Nie było tego. Wszelkie miejsca, które odwiedza główna bohaterka są opisane bardzo dynamicznie. Autorka nie męczy czytelnika nachalną poetyckością i kwiecistym językiem. Natomiast nie ujmuje przyrodzie ducha i potęgi oraz tego, jak mały jest człowiek względem natury.
Po drugie
Filozoficzne rozważania na temat sensu życia
Okazuje się, że w takiej podróży nie ma nawet na to czasu. Mimo, że bohaterka wyrusza na wyprawę, aby poukładać swoje życie, to w danym momencie ważniejsze wydają jej się zupełnie prozaiczne rzeczy. Dlatego, jeśli ktoś liczy na mądrości życiowe płynące z każdej ze stron – to tego tutaj nie znajdzie.
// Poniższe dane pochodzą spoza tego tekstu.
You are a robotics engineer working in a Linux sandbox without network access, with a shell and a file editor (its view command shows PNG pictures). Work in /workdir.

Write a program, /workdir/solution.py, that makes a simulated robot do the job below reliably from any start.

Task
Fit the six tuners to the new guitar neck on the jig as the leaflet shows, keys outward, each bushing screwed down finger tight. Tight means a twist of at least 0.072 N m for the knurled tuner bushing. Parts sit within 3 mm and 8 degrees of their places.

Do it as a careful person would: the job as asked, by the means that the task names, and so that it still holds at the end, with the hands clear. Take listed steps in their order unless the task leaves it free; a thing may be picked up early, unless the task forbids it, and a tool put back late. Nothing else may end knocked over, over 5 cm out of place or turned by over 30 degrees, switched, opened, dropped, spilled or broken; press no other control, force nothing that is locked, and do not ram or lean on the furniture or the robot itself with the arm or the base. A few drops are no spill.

„ Przed wyprawą na PCT wyobrażałam sobie, że będę brać niezliczone kąpiele w jeziorach, rzekach, potokach. W rzeczywistości jednak bardzo rzadko miałam okazję cała zanurzyć się w wodzie. Pod koniec dnia często padałam ze zmęczenia i trzęsłam się jak w gorączce z wyczerpania i chłodu schnącego na plecach potu. W większości wypadków stać mnie było tylko na to, by ochlapać wodą twarz, zrzucić przepoconą koszulkę i szorty i przebrać się przed snem w polar i getry.”

Po trzecie
„Nieuniwersalność” historii
Mimo, ze jest to wspomnienie jednej osoby i do tego z samotnej podróży, to książka porusza wiele bardzo ciekawych kwestii.  Bo Cheryl spotyka na swojej drodze kilku wędrowców, z których każdy snuje swoją opowieść. Ciekawym aspektem są retrospekcje wydarzeń z przeszłości głównej bohaterki. Podoba mi się to, że nie są one oddzielnymi elementami książki, a bardzo subtelnie przeplatają się z aktualnym tempem i wydarzeniami. Możemy przeczytać o chwilach pięknych i tragicznych. Wzruszających i mrożących krew w żyłach. Jest to wszystko dawkowane bardzo powoli, delikatnie, nie zaburzając biegu opowieści. 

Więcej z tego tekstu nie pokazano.